In Hulu’s The Handmaid’s Tale, Offred and other fertile women cannot walk alone in the United States; they must abide by the stringent ruling of a far-right regime that has taken over what’s left of the nation. She dreams of what her life could be like if she managed to successfully escape, leaving behind the followers of a religion that often resembles an oppressive and volatile cult. In actuality, she’s complicit in the organization’s control and terror over the country, following along with its rules, partaking in the indoctrination of its newest captured members and killing those deemed immoral.

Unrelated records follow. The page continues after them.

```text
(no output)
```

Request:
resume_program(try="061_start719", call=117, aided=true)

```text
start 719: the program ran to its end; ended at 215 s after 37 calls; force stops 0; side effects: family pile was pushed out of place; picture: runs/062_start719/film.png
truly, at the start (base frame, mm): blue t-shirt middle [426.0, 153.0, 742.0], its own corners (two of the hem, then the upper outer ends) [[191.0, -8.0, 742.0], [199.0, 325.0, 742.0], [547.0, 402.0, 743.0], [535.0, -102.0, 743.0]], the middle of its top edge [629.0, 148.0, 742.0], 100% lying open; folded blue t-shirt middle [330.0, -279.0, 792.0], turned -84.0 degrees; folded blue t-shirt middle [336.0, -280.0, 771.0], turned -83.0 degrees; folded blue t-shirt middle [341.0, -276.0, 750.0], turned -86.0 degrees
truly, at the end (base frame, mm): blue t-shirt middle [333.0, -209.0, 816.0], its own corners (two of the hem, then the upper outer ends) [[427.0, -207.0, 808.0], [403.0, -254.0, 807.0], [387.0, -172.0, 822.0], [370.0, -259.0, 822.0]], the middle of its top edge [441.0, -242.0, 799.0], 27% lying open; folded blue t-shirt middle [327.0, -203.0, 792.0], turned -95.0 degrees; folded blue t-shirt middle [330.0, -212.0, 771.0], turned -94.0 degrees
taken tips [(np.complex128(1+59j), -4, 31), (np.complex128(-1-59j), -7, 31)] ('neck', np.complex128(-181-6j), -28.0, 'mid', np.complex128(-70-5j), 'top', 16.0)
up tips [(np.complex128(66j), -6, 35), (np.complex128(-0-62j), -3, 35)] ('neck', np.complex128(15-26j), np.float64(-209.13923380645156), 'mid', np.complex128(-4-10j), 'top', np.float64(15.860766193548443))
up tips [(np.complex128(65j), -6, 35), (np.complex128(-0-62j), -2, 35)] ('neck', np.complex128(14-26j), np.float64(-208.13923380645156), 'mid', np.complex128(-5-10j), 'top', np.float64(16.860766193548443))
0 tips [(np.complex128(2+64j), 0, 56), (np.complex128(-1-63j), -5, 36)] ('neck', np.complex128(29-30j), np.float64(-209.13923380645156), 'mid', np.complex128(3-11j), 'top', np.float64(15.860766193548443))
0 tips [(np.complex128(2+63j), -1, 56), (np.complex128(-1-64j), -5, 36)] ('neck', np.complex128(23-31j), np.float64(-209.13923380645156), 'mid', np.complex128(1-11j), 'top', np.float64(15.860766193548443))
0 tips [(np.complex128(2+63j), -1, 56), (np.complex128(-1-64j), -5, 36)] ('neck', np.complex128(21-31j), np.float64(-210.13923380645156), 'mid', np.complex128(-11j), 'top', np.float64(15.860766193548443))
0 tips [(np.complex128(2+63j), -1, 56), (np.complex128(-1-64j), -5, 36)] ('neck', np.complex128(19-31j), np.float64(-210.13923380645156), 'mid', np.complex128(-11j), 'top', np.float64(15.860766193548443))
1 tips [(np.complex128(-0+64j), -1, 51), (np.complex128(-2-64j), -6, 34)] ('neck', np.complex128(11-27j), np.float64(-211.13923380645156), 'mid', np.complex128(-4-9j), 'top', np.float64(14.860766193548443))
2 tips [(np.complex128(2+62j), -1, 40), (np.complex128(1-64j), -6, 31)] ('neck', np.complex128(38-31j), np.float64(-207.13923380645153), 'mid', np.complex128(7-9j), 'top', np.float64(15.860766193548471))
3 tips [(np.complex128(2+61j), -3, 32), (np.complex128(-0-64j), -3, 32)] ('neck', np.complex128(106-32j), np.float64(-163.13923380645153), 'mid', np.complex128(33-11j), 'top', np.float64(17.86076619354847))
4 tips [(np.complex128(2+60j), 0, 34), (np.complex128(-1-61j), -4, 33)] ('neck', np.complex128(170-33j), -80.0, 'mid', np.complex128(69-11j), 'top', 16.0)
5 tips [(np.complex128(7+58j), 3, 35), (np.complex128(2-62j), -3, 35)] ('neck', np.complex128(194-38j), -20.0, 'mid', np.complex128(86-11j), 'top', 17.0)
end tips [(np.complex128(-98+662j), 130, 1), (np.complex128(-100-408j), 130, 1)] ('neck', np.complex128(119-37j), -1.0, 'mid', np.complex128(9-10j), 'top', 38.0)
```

Of course, Offred’s plight is only fictional: Elisabeth Moss, who plays the protagonist in Hulu’s adaption of the Margaret Atwood novel, doesn’t seem to have any of the same struggles as a Scientologist. A member of the controversial church her entire life, the 34-year-old maintains a quiet relationship with Scientology in the public eye and has avoided the topic entirely along her press tour promoting the new show, which released its fourth episode Wednesday night.

All of which is why, as Charlotte Allen recently noted in the L.A. Times, “We’re Living The Handmaid’s Tale Now, But Not The Way Feminists Think.”